More information is coming out on the specifics of how Volkswagen managed to do so well on diesel emissions testing. Recall how Tom Brady allegedly lowered the air pressure in his footballs to make them easier to catch? VW did the opposite, overinflating the tires to give them less resistance. It also mixed diesel fuel into the motor oil to reduce internal friction and improve economy. This from the German newspaper Bild am Sontag, quoting VW engineers and internal reports.
Separately, VW in the US is offering a make-good of $ 1,000 to owners of VW diesels: $ 500 as a Visa prepaid credit card that can be used anywhere and $ 500 in credit to be used at a VW dealership for services, accessories, or possibly toward a new VW. Taking VW’s money doesn’t affect the owners’ rights to seek other recourse, the company says. If you paid $ 30,000 for your VW diesel, that’s a 3.3% rebate.
Where VW and owners stand
Over the summer, it came to light that VW diesels could sense when they were being emissions-tested and only then did the car’s software put them in lowest-emissions mode. At other times, the cars ran dirtier. The number of cars affected has climbed into the millions. Sales of VW diesels were halted in the US. Audi and Porsche, other brands affiliated with Volkswagen, have been linked tothe emissions problem. The liability might approach $ 100 billion, possibly more than the company is worth.
Inflategate: The crisis continues to build
The German newspaper said it talked with several Volkswagen engineers and learned that tampering with the testing process began in 2013, the year after departed CEO Martin Winterkorn said VW would reduce CO2 emissions 30% by 2015. VW’s technical wizards found the goal impossible to meet through engineering wizardry. Instead, they turned to trickery.
One tactic was to increase tire pressure to 3.5 bar or 51 pounds per square inch, 10-15 psi higher than most cars run at. A stiffer tire has less rolling resistance and better fuel economy. A tire pumped up that high, especially with low-profile tires, might be more susceptible to blowouts on potholes. It would also be less comfortable for passengers. Lower pressure improves the ride in cars and makes footballs easier to catch. Until the league catches you doing it and proves its case. Here, VW appears to be in hotter water than the New England Patriots.
Another trick was to mix diesel fuel into the motor oil, supposedly to make the car run smoother and use less fuel.
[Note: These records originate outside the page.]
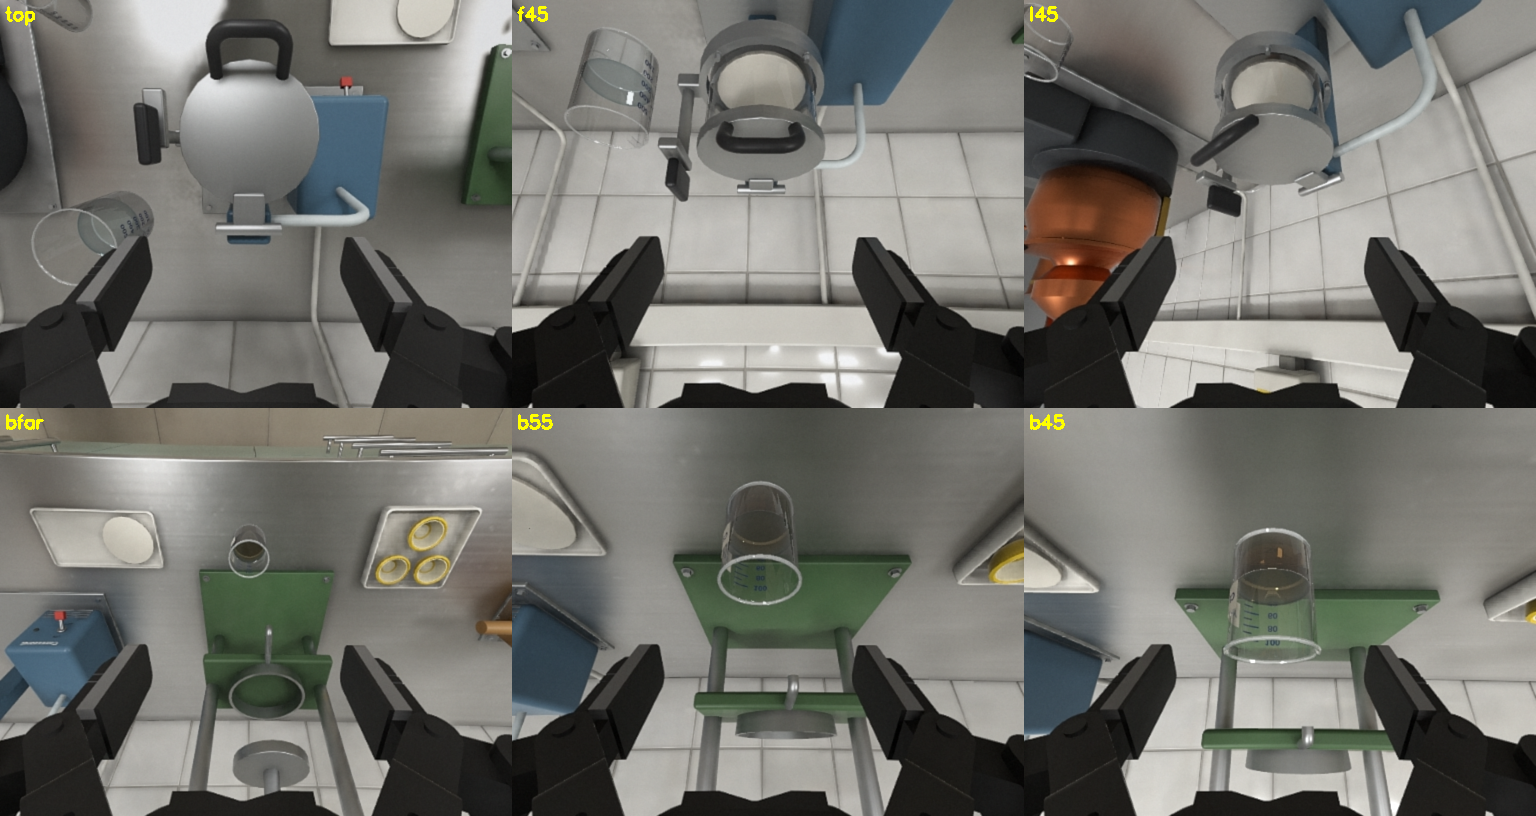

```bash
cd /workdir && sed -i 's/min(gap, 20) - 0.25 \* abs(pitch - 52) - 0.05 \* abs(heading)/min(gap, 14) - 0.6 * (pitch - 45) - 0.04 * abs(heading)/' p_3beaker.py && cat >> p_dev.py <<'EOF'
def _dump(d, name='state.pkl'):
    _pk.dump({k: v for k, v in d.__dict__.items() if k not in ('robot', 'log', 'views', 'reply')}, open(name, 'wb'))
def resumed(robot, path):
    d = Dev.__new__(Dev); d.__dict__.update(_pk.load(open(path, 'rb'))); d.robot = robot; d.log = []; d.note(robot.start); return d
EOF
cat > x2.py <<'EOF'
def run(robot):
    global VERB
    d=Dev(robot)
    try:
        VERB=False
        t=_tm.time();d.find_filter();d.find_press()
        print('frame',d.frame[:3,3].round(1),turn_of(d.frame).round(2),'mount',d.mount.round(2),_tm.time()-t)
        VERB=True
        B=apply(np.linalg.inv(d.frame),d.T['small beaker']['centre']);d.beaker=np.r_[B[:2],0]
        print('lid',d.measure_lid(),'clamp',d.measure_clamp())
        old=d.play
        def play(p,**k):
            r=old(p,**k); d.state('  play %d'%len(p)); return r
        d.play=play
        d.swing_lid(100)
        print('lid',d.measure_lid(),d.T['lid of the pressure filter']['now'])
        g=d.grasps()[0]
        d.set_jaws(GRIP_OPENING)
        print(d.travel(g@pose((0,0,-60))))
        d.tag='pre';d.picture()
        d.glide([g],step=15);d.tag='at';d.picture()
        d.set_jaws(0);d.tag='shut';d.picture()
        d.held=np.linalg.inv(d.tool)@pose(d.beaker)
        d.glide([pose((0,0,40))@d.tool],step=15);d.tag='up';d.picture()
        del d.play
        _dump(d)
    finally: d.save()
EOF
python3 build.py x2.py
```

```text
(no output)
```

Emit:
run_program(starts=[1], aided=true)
It’s not clear if VW meant on cars built for customers or only for tested vehicles. Diesel is a waxy fuel with some lubricating properties — certainly more than gasoline — but thinner than motor oil, so it’s unclear if engine wear might be affected.
Giving customers a bone
Monday’s announcement of $ 1,000 awards to diesel owners drew some immediate pushback, particularly from lawyers who a) have a deep understanding of credit card rules in South Dakota (where the VW credit cards are being issued) and b) might represent VW owners in lawsuits. The lawyers say the credit rules are confusing, so when VW promises, “Taking the gift card and dealership credits [$ 500 each] doesn’t affect the owner’s right to sue,” maybe it might. Or so they say.
Back in September, we predicted that VW would need to sweeten the pot to keep owners loyal with “make-good cash in the thousands, not hundreds, and a goodwill coupon for your next Volkswagen.” The $ 500-plus-$ 500 awards are a start. We doubt VW intends the wording on the gift cards to steal their legal rights. More likely, VW is as confused by the fine print on credit cards as we are.
VW is also offering incentives to dealers. One is an offer to buy back used (and currently unsalable) VW diesels at the price they were worth before the emissions scandal broke. (Sorry, dealers only, not owners.) The $ 500 dealership-only credit also drives business to dealers.